Advies beleidsnota Werk, Economie, Wetenschap en Innovatie

advies op eigen initiatief
Beleidsnota's Vlaamse Regering 2014-2019

Voor het luik Werk van de beleidsnota formuleert de SERV tien inhoudelijke reflecties over o.a. tijdelijke werkervaring, Leren en Werken, activering, dienstencheques en economische migratie. De creatie van het systeem van tijdelijke werkervaring behoeft meer duidelijkheid. De SERV vraagt dat er werk wordt gemaakt van een geïntegreerd duaal systeem Leren en Werken en van een geïntegreerd beleid inzake stages, werkplekleren en praktijkgerichte opleiding. Voor de SERV is de implementatie van de jeugdgarantie een must.

De capaciteit van de VDAB is een belangrijk aandachtspunt. De SERV betreurt dat de beleidsnota geen initiatieven bevat inzake de structurele component van werkbaarheid. Ook het EAD-beleid ontbreekt. Er is nood aan extra aandacht voor de kansengroepen, o.a. via een versterkt geïntegreerd taal- en werkbeleid.

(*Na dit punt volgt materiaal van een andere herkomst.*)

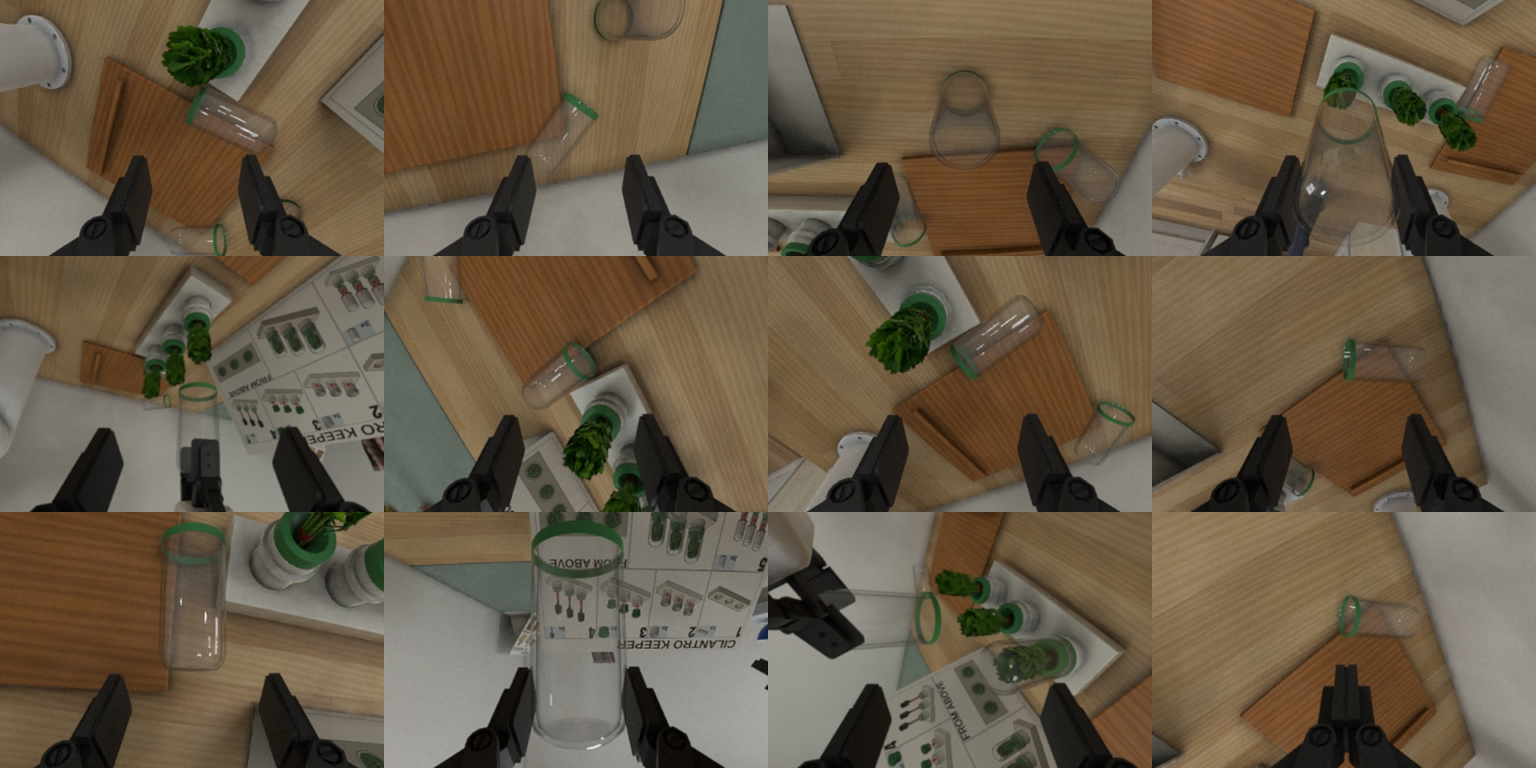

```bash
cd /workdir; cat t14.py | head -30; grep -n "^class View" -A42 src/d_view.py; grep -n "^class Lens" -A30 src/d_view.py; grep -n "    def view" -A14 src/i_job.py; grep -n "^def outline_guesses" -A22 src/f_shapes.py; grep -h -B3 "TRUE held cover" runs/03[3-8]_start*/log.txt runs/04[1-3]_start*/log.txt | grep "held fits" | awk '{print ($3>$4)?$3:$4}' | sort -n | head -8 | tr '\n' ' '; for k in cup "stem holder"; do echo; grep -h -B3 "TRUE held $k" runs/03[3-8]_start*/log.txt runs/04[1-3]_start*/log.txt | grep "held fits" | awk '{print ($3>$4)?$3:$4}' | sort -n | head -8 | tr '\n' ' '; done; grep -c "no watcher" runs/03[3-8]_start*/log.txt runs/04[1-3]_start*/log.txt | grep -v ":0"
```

Discriminatie op de arbeidsmarkt moet krachtig worden bestreden. De SERV is bezorgd over de timing van het dienstenchequesdossier. De paritaire structuur van de erkenningscommissie en het opleidingsfonds dienstencheques moeten behouden blijft. Een meer geïntegreerde inspectie dienstencheques is nodig. Inzake economische migratie pleit de SERV voor een meersporenaanpak, korte afleveringstermijnen van de Single Permit, een goede samenwerking tussen de diverse betrokken inspectiediensten, een goede informatiedoorstroming en overleg tussen de verschillende betrokken beleidsniveaus, een aangepaste adviesraad arbeidsmigratie, een nieuwe aanpak arbeidsmarktonderzoek, het behoud van de beroepskaart voor zelfstandigen en een eigen beleid inzake studentenmigratie. Competent blijft het eerste referentiekader voor het opstellen van beroepskwalificatiedossiers.
Daarnaast vindt de SERV het belangrijk dat de sociale partners proactief worden betrokken bij de uittekening van het beleid en de totstandkoming van de regelgeving. Een versterkt VESOC-overleg is daarom noodzakelijk. Een prioriteit voor Vesoc-overleg is de rol van de sociale partners bij de verschillende entiteiten in het beleidsdomein WSE. Een meerjarenplanning voor het VESOC-overleg is nodig. Betrokkenheid van de sociale partners bij de voorbereiding van het overleg met de federale overheid is cruciaal. De SERV vraagt naar de houding van de Vlaamse regering indien de beleidslijnen op het Vlaamse niveau worden doorkruist door beslissingen op het federale niveau. De SERV vraagt dat beleidsinitiatieven zowel inhoudelijk als budgettair onderwerp zijn van regelmatige monitoring en evaluatie. Tot slot betreurt de SERV dat informatie over budget, capaciteit, procedures, tijdspad, invulling van de afstemming en samenwerking met andere beleidsdomeinen ontbreken in de beleidsnota.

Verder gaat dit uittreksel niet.